Fraser: [to man holding open the fence for them]
  Thank you kindly.
[they get into the Riv]
Older kid: How much you get?
Kid: Five big ones.
Older kid: He’s good. Real good.

[park]
Ray: [to mothers with strollers]
  You’re sure?   She could be blonde or brunette.

Mother1 : Uh-uh.

Mother2 : Sorry.
Mother3: But cloth diapers?
  How do you prevent them from leaking?
Fraser: Sphagnum moss. It’s an old Inuit method. Naturally anti-bacterial, holds three times it’s weight in liquid.
Mother3: Really?

Fraser : Mm-hmm.
Ray: Benny, you want to save the survival tips for later?
Fraser: Oh, of course, Ray. [aside to mother3]
  Just make sure that you check for bugs.
[Mother3 exits with a bag of moss]

Ray : All right.   That’s three parks, two toy stores and a ‘mommy and me’ class.

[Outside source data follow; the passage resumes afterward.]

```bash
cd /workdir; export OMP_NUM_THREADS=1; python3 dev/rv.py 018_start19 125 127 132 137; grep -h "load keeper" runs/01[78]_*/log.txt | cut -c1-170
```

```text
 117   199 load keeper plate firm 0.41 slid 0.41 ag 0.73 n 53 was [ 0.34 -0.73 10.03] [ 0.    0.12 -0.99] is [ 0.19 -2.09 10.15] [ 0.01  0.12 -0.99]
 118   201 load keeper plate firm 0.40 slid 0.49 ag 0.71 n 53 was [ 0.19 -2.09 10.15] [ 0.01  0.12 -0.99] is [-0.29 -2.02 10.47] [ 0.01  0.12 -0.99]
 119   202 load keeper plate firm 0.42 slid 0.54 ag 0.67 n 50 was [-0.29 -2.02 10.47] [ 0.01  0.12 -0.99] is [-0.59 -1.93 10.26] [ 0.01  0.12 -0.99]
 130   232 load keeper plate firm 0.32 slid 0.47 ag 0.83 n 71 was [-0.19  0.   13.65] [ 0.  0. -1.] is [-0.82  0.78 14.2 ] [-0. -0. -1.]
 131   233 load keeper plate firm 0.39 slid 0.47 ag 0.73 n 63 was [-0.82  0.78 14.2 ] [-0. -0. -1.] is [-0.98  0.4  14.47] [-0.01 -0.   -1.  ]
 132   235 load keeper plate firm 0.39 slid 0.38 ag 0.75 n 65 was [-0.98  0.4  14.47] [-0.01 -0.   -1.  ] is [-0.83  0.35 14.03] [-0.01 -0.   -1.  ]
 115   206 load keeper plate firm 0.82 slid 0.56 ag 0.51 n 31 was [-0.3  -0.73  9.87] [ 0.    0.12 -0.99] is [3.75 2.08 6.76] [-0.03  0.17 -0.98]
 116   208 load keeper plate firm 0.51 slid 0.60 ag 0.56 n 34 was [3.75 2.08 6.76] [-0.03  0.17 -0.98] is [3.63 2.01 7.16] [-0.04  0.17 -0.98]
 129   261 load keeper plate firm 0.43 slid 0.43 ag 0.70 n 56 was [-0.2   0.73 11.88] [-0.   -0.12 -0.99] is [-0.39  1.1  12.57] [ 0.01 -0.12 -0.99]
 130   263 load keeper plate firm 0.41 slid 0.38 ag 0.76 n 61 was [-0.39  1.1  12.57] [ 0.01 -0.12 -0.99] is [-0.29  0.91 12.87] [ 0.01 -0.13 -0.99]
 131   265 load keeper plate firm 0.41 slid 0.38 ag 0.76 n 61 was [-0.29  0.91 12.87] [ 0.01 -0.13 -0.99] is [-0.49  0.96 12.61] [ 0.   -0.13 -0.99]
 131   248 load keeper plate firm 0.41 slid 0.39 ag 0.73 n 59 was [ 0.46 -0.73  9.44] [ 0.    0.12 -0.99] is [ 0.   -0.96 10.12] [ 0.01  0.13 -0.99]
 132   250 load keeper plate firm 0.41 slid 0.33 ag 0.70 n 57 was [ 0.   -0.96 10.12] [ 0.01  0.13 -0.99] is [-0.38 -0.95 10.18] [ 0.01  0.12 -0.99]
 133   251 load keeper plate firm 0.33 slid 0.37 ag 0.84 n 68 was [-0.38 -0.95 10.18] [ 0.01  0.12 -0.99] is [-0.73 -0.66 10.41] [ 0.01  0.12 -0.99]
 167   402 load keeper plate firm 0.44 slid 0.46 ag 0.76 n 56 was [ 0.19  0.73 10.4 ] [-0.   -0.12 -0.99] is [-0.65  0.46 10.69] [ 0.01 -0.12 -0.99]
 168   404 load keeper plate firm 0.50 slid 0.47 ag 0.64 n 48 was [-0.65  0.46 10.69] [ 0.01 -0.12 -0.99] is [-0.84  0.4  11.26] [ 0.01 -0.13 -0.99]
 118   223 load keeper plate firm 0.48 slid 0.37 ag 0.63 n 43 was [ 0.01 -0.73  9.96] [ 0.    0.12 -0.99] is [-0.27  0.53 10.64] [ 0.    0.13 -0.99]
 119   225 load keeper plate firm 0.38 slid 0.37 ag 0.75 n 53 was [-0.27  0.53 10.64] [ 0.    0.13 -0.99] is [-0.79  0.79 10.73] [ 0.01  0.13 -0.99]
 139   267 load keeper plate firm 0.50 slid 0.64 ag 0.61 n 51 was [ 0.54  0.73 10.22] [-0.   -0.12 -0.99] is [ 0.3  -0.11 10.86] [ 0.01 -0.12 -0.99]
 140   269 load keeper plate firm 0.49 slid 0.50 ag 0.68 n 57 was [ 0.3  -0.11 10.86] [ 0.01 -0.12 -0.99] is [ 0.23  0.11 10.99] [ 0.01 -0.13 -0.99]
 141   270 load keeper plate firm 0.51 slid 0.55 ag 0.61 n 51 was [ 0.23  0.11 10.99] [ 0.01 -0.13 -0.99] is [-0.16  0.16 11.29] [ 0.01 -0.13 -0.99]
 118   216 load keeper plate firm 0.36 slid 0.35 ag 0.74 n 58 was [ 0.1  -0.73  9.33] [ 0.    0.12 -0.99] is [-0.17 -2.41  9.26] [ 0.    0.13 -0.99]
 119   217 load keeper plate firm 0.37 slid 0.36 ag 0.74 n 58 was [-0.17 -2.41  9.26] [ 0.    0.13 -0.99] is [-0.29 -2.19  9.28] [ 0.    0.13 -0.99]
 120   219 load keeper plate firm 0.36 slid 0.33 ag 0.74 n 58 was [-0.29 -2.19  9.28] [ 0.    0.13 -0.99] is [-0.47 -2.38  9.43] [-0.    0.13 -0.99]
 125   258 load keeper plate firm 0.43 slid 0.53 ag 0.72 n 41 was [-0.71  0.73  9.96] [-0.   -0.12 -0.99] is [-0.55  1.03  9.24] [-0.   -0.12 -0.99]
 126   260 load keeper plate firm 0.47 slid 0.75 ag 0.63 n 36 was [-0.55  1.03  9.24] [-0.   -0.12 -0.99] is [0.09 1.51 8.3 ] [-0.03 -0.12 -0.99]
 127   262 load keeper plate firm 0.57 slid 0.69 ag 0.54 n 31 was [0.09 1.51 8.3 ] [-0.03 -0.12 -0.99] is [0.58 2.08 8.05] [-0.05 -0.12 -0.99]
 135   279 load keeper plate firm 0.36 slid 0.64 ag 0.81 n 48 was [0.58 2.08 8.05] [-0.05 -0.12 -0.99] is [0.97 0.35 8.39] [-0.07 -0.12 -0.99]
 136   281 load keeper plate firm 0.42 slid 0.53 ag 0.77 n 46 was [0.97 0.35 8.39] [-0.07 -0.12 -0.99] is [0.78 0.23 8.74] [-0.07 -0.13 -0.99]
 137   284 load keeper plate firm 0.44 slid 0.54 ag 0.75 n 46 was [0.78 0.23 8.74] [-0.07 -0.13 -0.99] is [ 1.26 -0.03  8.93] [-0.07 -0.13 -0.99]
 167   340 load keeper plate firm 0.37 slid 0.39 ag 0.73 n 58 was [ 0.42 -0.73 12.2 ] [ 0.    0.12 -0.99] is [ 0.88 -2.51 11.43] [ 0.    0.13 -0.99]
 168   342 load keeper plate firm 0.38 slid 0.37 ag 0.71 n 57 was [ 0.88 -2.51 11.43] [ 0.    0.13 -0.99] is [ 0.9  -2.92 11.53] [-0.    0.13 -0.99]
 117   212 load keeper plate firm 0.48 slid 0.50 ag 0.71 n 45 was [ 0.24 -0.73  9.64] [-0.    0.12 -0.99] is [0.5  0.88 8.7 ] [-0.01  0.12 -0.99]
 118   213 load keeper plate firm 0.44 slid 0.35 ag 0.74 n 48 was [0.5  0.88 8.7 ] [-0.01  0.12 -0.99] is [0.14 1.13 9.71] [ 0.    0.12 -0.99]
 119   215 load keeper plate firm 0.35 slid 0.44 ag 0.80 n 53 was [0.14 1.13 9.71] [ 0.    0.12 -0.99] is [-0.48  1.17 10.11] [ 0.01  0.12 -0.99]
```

I think we’ve done our duty by the little tyke.
Fraser: Oh, oh, Ray. Would you mind? I think he’s got gas.
Ray: Oh come on, Fraser.
Fraser: No, no. I changed him. Fair’s fair.
Ray: Look, we are getting nowhere, okay? We need a better description than hair color, race and possible matching dimples. [baby spits up on his shoulder]
  Oh no! Fraser! Fraser, give me something. Give me a rag. Give me a hat, give me the hat!
Fraser: Leave it. Leave it.
Ray: Hey, this is Armani.
Fraser: It’s interesting.
Ray: No, it’s not interesting, it’s vomit. There’s interesting and then there’s vomit. Now get it off me!

Fraser : Ray, this isn’t formula. It’s curdled. And I don’t think it’s cow’s milk, the curdles are too small.
Ray: Well, who cares what it is?
  Just get me to a dry cleaner, will ya?
Fraser: Where’s the nearest Dairy Mart?

[Dairy Mart]
Clerk: Yep, it’s vomit all right.
Fraser: Yes, but do you recognize the curds?
Clerk: I don’t know. It’s a little chewed up. Maybe if you let it harden.
Ray: On suede? What are you, a sadist?
Fraser: Perhaps an educated guess.
Clerk: Well if it came out of the child’s stomach, I’d say goat’s milk. Smaller curd, easier on the tummy.
Ray: You have anybody who special orders?
Clerk: Oh yeah, a few. Some have allergies, some just buy it for their kids.
Ray: How many?

[Vecchio & Fraser go down the list, getting a lot of doors slammed in their faces, though a postal worker seems very interested in their plight.   Music: ‘L’Estralla’ by Dave Wall]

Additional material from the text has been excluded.